An estimated 53.3% of the class of 2021 completed the FAFSA as of July 2, according to NCAN. This is down about 2.5 percentage points from last year.
The 2021 class trailed last year's cohort of seniors in FAFSA completions through the entire period that NCAN tracked, it said. But the situation "hit rock bottom" at the end of November, when FAFSA completions had fallen 16.8% year over year, Bill DeBaun, NCAN's director of data and evaluation, said in a statement Monday.
The class of 2021 has since "clawed its way" to close the gap, and more graduating seniors could still apply for aid in the summer, the organization noted. But the decline is worrisome. The FAFSA unlocks access to state and federal aid, without which some students likely can't afford college.
High schools with higher poverty levels and those with high shares of Black and Hispanic students saw a larger decrease in FAFSA completions than other schools.

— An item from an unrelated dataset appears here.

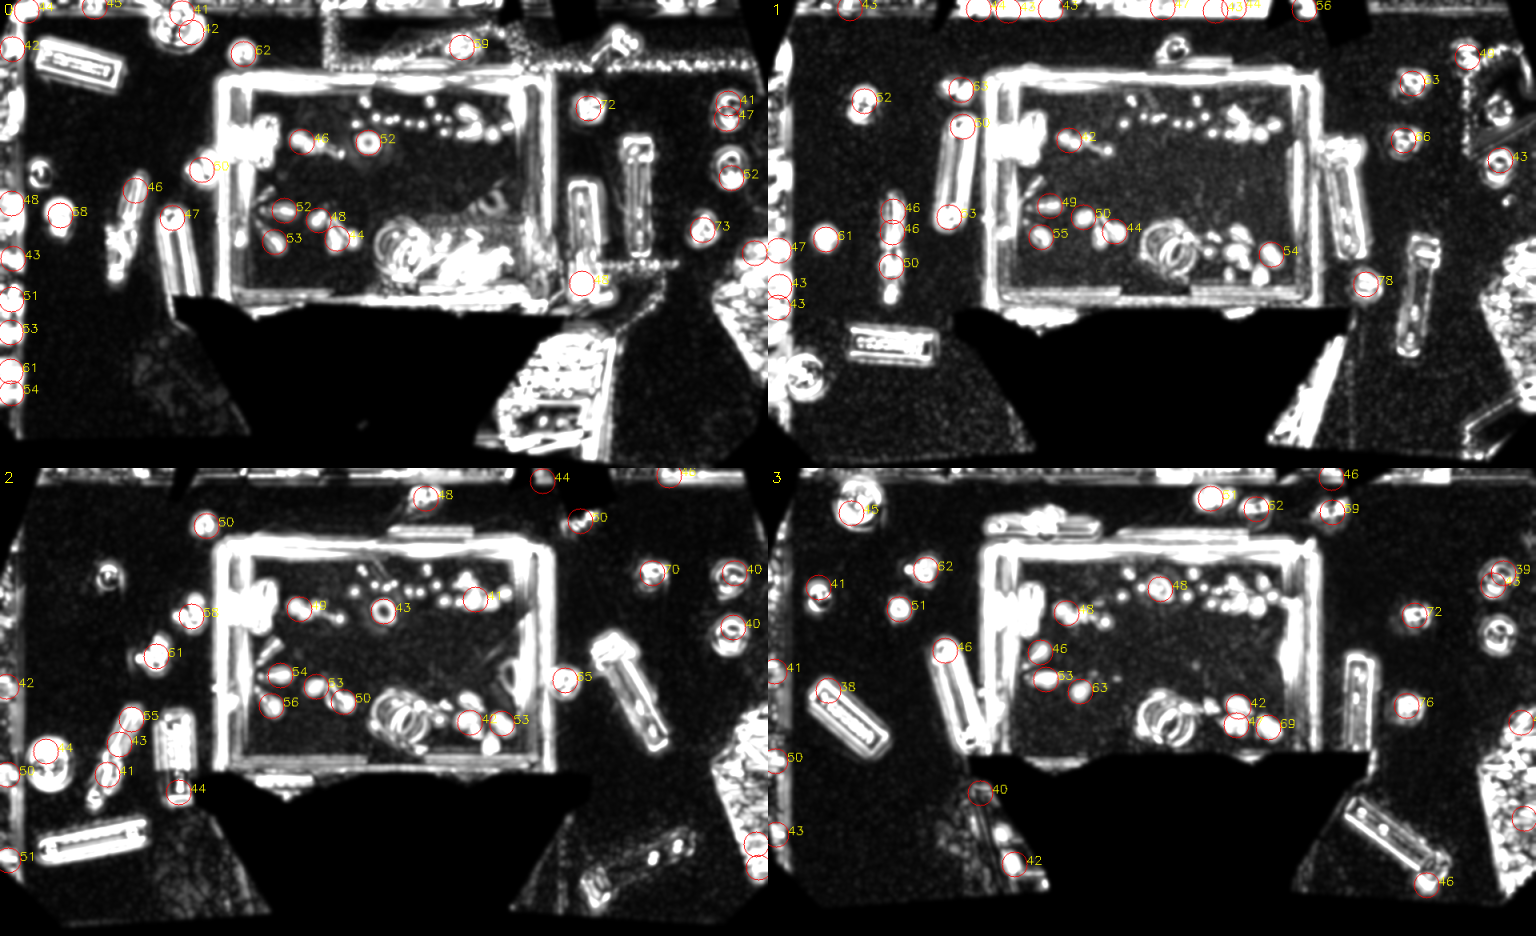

Among Title I-eligible public high schools, which enroll higher portions of low-income students, FAFSA completions dropped 6.5% from last year, compared to non-Title I-eligible schools, where the decline was 3.7%.
At high schools where more than two-fifths of students are Black and Hispanic, FAFSA completions fell more than 8%, versus only a 2.2% decline among schools with fewer Black and Hispanic students, according to NCAN.
"We warned that FAFSA completion would be bad because we knew it would be bad, and in the end: it’s bad," DeBaun said in the statement.
NCAN said the FAFSA data could forecast uncertain enrollments this fall, which follows more than a year of economic turmoil spurred by the pandemic.
More than 530 institutions in Canada, the United Kingdom and U.S. have open seats, housing and financial aid for the fall, according to a database from the National Association for College Admission Counseling. However, this is almost certainly an undercount, as colleges self-report this information, the admissions trade group has said.